A pesar de ser un miembro vital del partido bolchevique, el legado intelectual del disidente comunista Víctor Serge fue apropiado por los liberales occidentales. Sin embargo, lejos de ser un precursor de la ideología de la Guerra Fría, sus escritos tardíos en México revelan un revolucionario comprometido hasta sus últimos días con el horizonte emancipatorio.

La obra de Víctor Serge ocupa un lugar central en la historia intelectual de la izquierda del siglo XX. Partícipe de la revolución rusa y víctima de los excesos estalinistas, su voz nos llega desde el corazón del torbellino que azotó Europa en las primeras décadas del siglo y sirvió de vehículo para el triunfo del comunismo en Rusia. 

Serge fue un testigo de implacable lucidez. La potencia testimonial de su obra se adelanta a la de autores como Primo Levi, y los claroscuros de su vida podrían servir de modelo para Winston Smith, el protagonista de la novela de George Orwell 1984. Al mismo tiempo, su devoción por la libertad antecede, de distintas formas, a los postulados liberales que durante la segunda mitad del siglo XX convirtieron al anticomunismo en un nuevo sentido común del debate ideológico internacional.

Tras su muerte en 1947, muchos de sus colaboradores e interlocutores se alejaron del socialismo y transitaron hacia el campo del liberalismo de la guerra fría. Éste último —marcado por el desencanto con el autoritarismo soviético y erigido sobre la convicción absoluta de que no había futuro para el socialismo después de los abusos estalinistas— se convirtió en el núcleo de un nuevo sentido común en los circuitos intelectuales de élite del Atlántico Norte que permaneció intacto hasta fechas muy recientes. Leída a través del prisma del anticomunismo, la obra de Serge fue entendida y promovida como uno de los alegatos más potentes a favor del liberalismo y celebrada por su lucidez moral y valor intelectual. 

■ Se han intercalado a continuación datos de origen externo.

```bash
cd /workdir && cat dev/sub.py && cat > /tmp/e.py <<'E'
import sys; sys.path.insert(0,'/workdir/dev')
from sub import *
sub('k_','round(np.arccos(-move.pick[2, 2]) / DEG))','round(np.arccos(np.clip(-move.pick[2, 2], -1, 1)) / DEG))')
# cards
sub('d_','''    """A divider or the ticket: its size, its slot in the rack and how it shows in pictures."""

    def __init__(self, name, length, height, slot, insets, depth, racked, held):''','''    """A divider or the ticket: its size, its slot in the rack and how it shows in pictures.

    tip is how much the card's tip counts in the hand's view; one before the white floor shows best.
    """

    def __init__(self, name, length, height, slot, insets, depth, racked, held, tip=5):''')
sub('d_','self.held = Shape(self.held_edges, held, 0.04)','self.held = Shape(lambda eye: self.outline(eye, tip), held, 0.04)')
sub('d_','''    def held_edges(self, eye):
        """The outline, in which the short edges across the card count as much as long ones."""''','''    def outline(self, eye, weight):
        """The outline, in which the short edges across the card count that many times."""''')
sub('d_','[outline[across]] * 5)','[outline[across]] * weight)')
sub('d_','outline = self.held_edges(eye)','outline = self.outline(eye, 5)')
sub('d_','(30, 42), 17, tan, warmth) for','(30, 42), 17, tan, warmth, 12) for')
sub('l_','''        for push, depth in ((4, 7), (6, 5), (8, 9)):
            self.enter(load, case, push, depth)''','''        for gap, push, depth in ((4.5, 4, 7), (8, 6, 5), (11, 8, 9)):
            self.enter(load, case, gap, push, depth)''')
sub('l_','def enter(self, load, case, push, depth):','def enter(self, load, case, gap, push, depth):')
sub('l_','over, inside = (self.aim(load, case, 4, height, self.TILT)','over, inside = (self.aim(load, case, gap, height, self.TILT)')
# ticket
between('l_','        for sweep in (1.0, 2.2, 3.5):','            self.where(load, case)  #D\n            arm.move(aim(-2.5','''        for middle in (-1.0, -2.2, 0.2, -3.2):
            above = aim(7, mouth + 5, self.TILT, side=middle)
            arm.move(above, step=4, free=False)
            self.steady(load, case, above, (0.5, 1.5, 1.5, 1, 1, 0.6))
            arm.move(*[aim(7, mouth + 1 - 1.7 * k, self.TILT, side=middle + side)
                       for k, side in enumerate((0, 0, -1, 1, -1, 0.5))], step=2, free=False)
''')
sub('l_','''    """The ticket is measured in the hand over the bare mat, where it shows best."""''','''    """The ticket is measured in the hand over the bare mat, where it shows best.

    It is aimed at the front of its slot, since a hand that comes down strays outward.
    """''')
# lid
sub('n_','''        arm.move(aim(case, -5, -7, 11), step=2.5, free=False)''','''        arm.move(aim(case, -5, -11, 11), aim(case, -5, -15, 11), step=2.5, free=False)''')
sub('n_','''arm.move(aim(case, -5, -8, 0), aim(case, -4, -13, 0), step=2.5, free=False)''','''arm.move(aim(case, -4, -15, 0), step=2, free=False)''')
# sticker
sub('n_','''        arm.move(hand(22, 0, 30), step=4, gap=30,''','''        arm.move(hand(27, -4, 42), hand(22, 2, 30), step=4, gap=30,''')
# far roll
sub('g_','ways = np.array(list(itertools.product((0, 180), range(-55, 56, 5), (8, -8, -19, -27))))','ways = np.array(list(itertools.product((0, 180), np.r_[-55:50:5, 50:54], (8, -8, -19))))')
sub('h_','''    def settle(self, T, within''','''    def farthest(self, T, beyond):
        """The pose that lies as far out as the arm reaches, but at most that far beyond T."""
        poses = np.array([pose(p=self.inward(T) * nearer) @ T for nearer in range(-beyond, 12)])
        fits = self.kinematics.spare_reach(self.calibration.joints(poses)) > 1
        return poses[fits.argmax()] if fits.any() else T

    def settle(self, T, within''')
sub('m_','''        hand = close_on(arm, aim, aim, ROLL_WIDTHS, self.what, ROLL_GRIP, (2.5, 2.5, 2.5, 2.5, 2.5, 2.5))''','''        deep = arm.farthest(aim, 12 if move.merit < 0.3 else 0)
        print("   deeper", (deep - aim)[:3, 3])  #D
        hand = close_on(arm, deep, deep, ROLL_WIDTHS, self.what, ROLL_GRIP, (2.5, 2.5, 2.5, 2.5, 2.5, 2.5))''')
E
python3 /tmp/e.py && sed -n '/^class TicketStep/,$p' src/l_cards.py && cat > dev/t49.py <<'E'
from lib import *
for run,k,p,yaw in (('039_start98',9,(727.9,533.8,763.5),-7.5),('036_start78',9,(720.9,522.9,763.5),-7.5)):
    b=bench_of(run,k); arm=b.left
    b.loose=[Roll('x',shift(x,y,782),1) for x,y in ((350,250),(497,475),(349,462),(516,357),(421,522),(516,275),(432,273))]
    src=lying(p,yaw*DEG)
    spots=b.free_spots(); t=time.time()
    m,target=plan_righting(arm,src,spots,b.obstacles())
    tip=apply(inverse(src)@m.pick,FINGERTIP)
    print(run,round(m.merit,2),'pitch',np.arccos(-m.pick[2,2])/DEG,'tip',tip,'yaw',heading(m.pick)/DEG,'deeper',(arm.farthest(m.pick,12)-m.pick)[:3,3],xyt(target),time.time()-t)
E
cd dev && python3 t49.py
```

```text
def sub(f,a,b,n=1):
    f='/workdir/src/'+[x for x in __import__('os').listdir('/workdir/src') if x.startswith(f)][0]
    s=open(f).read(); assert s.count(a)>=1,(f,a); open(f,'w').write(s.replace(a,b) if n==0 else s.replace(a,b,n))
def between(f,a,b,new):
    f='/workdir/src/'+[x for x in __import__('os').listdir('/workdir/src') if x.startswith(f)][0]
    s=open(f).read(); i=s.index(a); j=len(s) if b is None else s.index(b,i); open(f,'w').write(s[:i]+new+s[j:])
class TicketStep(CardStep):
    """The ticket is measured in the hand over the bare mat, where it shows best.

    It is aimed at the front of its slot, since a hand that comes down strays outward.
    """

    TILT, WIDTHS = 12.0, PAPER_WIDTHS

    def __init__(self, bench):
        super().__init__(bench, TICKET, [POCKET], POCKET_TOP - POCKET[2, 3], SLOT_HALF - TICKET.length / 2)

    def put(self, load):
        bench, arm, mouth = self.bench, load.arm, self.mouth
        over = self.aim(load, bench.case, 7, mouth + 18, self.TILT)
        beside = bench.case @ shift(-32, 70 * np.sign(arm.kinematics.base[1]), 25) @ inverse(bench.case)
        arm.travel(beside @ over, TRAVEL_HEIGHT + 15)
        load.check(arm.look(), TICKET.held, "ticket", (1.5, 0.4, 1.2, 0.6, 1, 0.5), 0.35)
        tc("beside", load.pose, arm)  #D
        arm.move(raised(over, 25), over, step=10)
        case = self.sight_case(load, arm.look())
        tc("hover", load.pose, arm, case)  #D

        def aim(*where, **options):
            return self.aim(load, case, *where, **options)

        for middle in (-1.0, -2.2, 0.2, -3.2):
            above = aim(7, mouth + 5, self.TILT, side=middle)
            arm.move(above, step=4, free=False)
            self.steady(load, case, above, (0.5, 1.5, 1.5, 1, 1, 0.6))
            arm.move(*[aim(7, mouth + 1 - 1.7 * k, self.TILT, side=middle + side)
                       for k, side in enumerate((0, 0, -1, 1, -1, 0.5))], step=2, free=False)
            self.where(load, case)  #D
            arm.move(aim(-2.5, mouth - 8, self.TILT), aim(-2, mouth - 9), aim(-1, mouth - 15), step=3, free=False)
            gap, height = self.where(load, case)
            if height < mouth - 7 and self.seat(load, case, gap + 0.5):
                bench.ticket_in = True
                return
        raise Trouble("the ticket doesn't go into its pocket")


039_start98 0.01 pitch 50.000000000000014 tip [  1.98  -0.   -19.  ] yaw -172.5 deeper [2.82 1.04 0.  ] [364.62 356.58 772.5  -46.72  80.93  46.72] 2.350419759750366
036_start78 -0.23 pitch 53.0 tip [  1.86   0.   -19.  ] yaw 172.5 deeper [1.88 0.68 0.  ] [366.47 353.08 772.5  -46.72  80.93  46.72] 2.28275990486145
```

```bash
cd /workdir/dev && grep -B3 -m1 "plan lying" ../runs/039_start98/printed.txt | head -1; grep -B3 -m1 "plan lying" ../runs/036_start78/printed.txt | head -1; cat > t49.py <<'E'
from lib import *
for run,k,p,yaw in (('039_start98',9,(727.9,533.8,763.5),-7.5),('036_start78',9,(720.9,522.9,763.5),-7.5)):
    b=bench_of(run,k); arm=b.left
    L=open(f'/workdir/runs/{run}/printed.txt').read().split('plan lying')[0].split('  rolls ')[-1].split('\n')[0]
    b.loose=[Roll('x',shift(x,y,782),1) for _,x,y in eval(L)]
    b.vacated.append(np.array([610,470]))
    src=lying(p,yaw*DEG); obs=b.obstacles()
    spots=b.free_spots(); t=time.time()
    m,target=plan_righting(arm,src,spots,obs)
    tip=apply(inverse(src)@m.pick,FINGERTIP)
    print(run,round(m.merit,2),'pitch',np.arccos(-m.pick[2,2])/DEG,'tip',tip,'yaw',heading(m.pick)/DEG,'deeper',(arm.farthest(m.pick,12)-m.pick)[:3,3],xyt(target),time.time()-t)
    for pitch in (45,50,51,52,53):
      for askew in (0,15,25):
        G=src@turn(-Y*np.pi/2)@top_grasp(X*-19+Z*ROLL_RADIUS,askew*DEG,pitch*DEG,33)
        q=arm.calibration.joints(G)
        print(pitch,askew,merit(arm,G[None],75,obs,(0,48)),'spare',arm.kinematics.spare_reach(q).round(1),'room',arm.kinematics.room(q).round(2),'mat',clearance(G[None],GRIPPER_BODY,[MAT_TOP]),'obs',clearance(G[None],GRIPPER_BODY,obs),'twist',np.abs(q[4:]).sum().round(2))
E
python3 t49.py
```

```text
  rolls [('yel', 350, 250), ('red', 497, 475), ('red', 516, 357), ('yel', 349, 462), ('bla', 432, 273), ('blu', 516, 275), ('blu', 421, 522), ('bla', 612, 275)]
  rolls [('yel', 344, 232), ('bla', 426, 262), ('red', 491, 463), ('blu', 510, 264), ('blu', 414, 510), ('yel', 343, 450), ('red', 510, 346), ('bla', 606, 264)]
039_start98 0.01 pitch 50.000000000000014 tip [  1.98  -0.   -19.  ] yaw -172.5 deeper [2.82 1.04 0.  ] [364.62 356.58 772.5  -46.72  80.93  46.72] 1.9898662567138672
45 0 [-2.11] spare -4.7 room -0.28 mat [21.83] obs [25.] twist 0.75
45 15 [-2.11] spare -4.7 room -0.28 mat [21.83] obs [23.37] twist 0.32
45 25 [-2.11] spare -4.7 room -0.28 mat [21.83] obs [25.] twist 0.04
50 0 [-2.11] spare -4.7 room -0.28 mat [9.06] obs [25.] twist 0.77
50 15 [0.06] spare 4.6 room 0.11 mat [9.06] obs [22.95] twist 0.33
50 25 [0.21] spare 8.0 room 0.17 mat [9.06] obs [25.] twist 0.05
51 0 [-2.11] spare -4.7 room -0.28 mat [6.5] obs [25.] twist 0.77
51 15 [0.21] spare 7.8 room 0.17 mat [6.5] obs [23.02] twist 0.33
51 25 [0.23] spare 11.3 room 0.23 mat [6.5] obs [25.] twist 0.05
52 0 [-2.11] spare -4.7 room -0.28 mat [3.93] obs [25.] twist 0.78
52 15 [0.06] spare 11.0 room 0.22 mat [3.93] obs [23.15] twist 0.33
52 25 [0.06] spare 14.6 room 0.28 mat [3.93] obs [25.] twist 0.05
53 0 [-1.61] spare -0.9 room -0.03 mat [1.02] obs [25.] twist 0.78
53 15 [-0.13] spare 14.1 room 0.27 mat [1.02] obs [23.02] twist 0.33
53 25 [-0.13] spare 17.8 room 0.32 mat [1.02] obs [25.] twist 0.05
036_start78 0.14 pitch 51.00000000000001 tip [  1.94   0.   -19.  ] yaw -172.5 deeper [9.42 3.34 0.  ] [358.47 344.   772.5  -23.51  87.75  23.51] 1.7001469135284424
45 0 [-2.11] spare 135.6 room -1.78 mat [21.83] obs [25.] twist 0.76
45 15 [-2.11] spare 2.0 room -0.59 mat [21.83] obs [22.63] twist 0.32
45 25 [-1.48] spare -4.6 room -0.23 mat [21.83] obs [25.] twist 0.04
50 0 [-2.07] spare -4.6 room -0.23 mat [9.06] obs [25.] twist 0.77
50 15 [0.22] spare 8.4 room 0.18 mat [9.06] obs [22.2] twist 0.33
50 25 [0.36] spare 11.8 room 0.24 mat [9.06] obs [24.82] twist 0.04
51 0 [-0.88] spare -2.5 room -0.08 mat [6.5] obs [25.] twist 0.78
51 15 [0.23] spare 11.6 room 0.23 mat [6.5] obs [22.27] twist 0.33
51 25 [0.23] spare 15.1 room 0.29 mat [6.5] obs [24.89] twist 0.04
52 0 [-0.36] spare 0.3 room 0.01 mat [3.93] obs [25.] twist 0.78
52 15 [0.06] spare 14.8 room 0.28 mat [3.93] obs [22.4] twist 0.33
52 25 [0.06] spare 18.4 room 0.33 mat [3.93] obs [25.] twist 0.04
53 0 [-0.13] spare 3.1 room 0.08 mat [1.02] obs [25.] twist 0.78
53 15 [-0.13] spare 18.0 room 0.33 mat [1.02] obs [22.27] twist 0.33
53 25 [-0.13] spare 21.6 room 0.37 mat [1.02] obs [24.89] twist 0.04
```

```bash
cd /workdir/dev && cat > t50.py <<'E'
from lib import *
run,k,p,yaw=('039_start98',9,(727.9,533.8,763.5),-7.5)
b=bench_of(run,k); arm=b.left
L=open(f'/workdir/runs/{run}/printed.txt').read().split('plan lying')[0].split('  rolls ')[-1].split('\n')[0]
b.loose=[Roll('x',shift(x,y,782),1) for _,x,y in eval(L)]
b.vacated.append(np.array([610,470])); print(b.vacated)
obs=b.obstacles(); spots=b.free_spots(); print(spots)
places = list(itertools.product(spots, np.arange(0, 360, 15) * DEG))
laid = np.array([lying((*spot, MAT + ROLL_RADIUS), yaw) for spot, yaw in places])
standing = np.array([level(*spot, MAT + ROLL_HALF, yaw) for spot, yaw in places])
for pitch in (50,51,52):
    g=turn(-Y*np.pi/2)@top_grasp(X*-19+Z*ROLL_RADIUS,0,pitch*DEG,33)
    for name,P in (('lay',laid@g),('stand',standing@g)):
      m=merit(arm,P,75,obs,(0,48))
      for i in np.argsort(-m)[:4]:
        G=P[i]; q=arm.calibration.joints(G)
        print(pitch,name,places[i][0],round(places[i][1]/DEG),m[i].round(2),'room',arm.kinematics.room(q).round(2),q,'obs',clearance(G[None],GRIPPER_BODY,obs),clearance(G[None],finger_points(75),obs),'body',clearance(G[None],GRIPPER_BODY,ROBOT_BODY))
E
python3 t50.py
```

Sin embargo, una lectura detenida de sus escritos durante su estancia en México (1941-1947) devela que, a pesar de los esfuerzos de algunos de sus seguidores por declararlo un antecesor del liberalismo de la guerra fría, Víctor Serge fue siempre un bolchevique convencido. El análisis de sus diarios —inéditos en castellano— sugiere con firmeza que su devoción revolucionaria debe ser retomada para contribuir a la conformación de un nuevo horizonte para la izquierda. 

Las cenizas del estalinismo

En julio de 1945, Natalia Sedova recibió a Víctor Serge en su casa al sur de la Ciudad de México. Fue un encuentro marcado por el asombro. Ante la presencia de la viuda de Trotsky, el escritor belga pasó largo rato absorto mirando los lomos de los volúmenes que poblaban los libreros de la casa: en sus estantes reconoció viejos textos que había disfrutado, analizado y discutido durante su juvenil y frenético tránsito por la catástrofe europea de principios del siglo XX. Eran, consigna en sus Cuadernos, «libros del pasado, libros que fueron destruidos, cuyos autores fueron destruidos, libros de una generación que sacudió al mundo» y a la cual ambos exiliados —y el fantasma de Trotsky que recorría la casa de Coyoacán— pertenecían con orgullo. 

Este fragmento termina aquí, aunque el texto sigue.